Exceedra Software
- Formerly: Cube Software
- Company type: Privately held company
- Industry: Enterprise software
- Founded: 1986
- Defunct: September 2020
- Fate: Acquired
- Successor: Telus Corporation
- Headquarters: London, United Kingdom
- Area served: Worldwide
- Products: TELUS Trade Promotion Management and TELUS Retail Execution systems
- Website: telus.com/agcg

= Exceedra Software =

Defunct British software company

Exceedra Software was a British software company producing integrated business planning and analytics software. The company was acquired by Canadian based Telus Corporation in 2020.

After its acquisition, the company's three main software products were woven into existing Telus offerings, Telus Consumer Goods, Telus Retail Execution, and Telus Trade Promotion Management systems.

==History==
Exceedra Software, formally known as Cube Software, provided integrated business planning and optimization analysis systems to improve performance in trade promotion management for consumer packaged goods companies. Prior to being acquired by TELUS Agriculture and Consumer Goods in 2020, the company was headquartered in London, United Kingdom with offices located in Marlow Buckinghamshire; Charlotte North Carolina, United States and Melbourne, Australia. It was an award-winning, multinational organization.

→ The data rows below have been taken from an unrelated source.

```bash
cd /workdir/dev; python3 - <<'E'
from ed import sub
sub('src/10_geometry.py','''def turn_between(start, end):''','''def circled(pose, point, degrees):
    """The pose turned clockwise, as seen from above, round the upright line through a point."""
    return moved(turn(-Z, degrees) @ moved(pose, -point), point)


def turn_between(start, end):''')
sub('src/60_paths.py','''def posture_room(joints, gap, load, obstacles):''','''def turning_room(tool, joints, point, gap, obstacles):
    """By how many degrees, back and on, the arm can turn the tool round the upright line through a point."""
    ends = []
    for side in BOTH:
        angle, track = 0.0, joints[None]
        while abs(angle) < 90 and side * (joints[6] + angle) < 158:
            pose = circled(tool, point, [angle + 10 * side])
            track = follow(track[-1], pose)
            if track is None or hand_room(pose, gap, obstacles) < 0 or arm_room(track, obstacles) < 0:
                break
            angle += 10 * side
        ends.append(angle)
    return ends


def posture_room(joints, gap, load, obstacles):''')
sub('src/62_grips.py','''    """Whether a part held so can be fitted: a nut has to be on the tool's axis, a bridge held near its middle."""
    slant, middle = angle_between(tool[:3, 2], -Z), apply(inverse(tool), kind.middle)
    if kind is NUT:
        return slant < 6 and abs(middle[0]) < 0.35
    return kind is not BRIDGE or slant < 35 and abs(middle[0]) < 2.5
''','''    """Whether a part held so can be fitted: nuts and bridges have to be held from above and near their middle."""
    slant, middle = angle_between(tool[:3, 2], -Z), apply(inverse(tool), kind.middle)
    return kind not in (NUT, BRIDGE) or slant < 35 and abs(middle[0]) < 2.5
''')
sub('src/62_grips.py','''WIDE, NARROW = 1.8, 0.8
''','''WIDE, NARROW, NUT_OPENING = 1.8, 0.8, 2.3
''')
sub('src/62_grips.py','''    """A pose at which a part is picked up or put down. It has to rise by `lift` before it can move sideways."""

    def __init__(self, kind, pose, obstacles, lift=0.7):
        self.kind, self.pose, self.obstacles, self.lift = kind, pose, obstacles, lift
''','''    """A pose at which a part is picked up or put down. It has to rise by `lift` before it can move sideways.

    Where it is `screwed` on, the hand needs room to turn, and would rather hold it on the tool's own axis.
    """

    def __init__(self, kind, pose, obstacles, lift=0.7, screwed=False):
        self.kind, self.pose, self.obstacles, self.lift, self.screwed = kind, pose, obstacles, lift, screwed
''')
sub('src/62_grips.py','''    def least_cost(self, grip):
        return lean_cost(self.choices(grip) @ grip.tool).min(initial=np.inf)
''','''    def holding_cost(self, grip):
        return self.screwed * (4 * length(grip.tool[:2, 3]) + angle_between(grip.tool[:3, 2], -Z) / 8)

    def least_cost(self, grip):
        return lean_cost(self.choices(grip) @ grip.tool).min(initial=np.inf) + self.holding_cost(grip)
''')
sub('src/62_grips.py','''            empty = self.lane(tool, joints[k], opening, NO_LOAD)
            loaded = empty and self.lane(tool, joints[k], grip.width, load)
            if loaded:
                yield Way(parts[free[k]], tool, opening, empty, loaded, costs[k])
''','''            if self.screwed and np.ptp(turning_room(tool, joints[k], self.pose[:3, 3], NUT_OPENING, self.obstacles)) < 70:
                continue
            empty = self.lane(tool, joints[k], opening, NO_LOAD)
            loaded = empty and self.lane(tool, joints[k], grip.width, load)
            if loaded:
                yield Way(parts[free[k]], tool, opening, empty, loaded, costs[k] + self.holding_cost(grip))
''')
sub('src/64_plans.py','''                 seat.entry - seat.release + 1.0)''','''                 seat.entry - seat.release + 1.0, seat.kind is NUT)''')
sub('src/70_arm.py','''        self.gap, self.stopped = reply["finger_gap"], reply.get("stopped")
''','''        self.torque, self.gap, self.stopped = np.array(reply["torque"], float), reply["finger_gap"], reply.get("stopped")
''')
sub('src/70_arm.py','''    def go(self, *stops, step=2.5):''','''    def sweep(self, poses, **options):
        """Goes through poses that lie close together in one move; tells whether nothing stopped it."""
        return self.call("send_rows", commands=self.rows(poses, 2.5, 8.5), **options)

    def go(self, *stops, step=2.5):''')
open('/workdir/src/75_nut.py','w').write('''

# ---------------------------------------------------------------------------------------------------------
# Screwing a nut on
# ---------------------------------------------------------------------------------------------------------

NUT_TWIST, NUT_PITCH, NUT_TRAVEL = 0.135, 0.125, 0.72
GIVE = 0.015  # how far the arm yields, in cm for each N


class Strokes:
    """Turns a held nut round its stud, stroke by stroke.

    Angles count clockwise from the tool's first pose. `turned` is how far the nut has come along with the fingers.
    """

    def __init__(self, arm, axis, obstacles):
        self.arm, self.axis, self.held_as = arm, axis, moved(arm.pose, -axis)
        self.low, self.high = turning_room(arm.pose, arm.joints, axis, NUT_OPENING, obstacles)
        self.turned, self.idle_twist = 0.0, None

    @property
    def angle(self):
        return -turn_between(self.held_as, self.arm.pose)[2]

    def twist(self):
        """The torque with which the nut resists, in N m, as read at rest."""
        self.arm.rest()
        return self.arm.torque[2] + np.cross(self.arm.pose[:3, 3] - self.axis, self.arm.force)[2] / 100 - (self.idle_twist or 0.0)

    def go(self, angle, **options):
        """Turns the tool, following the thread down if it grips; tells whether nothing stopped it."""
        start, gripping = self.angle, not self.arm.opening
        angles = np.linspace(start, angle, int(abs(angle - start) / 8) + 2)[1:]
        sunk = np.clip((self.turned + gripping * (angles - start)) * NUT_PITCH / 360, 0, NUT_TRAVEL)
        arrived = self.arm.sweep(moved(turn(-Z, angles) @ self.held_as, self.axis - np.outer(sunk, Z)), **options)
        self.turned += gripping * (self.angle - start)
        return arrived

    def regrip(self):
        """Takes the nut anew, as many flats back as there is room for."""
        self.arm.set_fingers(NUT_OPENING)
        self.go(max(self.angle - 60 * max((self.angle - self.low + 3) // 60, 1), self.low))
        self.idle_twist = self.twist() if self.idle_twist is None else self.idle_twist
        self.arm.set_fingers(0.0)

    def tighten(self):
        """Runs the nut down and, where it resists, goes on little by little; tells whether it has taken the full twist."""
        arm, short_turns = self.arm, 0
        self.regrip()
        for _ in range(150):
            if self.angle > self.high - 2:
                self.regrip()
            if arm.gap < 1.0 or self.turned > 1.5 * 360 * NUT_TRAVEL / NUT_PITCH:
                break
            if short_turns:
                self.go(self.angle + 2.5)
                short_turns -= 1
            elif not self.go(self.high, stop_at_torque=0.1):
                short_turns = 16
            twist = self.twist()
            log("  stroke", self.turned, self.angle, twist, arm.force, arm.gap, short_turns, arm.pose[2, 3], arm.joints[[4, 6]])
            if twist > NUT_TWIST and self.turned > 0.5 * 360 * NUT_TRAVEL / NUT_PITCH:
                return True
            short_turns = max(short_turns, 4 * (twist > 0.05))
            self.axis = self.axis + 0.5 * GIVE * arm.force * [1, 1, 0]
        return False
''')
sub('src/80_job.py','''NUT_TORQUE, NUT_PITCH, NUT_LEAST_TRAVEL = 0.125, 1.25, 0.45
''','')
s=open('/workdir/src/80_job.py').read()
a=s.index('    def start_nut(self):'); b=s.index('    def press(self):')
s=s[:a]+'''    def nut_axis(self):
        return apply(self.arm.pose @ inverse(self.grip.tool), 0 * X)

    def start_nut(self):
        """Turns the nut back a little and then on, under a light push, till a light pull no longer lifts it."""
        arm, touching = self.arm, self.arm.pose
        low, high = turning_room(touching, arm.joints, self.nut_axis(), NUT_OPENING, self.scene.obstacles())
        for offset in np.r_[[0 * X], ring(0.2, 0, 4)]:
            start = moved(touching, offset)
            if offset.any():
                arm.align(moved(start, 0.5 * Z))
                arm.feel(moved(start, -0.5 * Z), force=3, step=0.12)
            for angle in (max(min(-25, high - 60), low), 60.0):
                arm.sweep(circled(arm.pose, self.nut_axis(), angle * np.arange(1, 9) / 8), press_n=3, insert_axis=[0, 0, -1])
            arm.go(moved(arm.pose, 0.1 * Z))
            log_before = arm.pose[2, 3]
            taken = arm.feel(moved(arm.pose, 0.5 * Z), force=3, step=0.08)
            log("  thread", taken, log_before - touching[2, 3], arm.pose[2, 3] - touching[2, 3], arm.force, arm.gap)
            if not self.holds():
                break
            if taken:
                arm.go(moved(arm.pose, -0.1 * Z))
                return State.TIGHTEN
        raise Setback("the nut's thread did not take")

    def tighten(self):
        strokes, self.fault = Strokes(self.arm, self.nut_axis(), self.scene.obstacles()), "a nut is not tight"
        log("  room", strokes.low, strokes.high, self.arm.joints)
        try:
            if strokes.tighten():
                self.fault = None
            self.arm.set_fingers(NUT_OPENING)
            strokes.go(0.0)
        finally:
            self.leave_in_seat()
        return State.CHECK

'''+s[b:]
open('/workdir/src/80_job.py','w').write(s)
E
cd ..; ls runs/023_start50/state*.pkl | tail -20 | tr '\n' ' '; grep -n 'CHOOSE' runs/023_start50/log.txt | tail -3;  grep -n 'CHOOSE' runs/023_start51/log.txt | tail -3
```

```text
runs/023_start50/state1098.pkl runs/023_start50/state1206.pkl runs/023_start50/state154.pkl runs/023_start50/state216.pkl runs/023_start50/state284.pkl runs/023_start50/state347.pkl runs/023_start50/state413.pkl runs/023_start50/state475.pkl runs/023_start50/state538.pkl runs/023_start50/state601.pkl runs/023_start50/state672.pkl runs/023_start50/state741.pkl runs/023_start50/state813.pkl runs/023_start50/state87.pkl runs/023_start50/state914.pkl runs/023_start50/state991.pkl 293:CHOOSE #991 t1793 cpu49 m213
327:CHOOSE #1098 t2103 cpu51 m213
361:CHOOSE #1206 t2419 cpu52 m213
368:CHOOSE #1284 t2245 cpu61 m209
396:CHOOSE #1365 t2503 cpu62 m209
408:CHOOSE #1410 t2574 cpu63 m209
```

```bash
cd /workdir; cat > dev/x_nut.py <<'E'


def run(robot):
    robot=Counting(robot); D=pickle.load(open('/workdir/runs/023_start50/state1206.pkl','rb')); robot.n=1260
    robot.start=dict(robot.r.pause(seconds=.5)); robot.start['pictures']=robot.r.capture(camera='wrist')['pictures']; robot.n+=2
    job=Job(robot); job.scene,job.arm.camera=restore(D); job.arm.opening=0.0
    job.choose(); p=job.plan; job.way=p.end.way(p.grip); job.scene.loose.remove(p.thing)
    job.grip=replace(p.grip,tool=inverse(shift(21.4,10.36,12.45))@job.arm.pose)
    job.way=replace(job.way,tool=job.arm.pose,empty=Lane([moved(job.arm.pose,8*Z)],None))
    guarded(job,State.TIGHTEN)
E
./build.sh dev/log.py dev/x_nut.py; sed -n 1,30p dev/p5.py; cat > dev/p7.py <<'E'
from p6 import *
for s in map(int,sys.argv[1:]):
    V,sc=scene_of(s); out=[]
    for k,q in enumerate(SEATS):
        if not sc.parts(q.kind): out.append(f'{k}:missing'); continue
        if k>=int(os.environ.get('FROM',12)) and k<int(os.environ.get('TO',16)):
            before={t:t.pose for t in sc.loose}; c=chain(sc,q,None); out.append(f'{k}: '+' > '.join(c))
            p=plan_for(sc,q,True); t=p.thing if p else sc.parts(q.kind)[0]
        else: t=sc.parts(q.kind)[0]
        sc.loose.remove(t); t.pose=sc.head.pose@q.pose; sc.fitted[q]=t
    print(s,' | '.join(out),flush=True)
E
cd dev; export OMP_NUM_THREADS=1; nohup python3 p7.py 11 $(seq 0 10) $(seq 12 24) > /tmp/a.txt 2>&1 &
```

Established in 1986, Exceedra equipped fast moving consumer goods companies with advanced sales and distribution capabilities. The company achieved critical acclaim. It was listed in The Guardian newspaper's Top Tech 100 list in 2011, and The telegraph newspaper's Start Up 100 list in 2011. It won Consumer Goods Technology's 2016 Readers' Choice Survey: Supply Chain Planning award.

==Timeline==
- In 1986, Exceedra introduced Procast – a demand forecasting application, as part of a joint venture with Unilever. The product became commercially available the following year. IT became available internationally across in the retail, consumer goods, manufacturing, wholesale distribution and pharmaceutical sectors.
- In 2009, Exceedra developed ActNow – a demand sensing application that added intelligence to demand planning software.
- In 2010, Exceedra became a Microsoft BizSpark One Company.
- In 2010, Exceedra changed the name of Procast to Sales Planner and Demand Planner.
- After 2013, Exceedra expanded globally, opening offices in the United States and Australia.
- In 2013, Exceedra placed 8th in the Cloudex 20:20– a listing of the top 20 U.K. independent cloud computing companies.
- In 2014, Exceedra was recognized by Gartner in its report “Vendor Panorama for Trade Promotion Management in Consumer Goods, 2014.”
- In 2015, Exceedra was listed in the Top 10 Technology Providers for Trade Promotion Management and as a leader of the SMB category in Consumer Goods Technology (CGT) Readers’ Choice 2015 awards.
- In 2019, Exceedra merged with AFS. The combined company operated as a subsidiary of AFS Technologies under the Exceedra name.
- In 2020, Exceedra was acquired by TELUS Agriculture and Consumer Goods. Its software was woven into two products delivered through TELUS Consumer Goods: TELUS Trade Promotion Management and TELUS Retail Execution.

==Products==
- Telus Consumer Goods were incorporated into TELUS Agriculture and Consumer Goods equips consumer product goods (CPG) companies providing primarily digital tools and technology, designed to unlock existing data. This enables these businesses to optimize their workflows, investments and operations and be more strategic, efficient and profitable.

- Telus Trade Promotion Management provided Consumer Packaged Goods companies with tools to optimize their trade promotion strategy, planning and management across retail and foodservice channels. The trade promotion management software provideed tools designed to improve profitability, visibility, agility and responsiveness. TELUS Trade Promotion Management helps CPG manufacturers reduce trade spend waste, increase efficiency and decrease risk.

- Telus Retail Execution automated point of sale (POS) interactions. Manufacturers can also use it to monitor compliance, manage inventory and execute promotional tactics.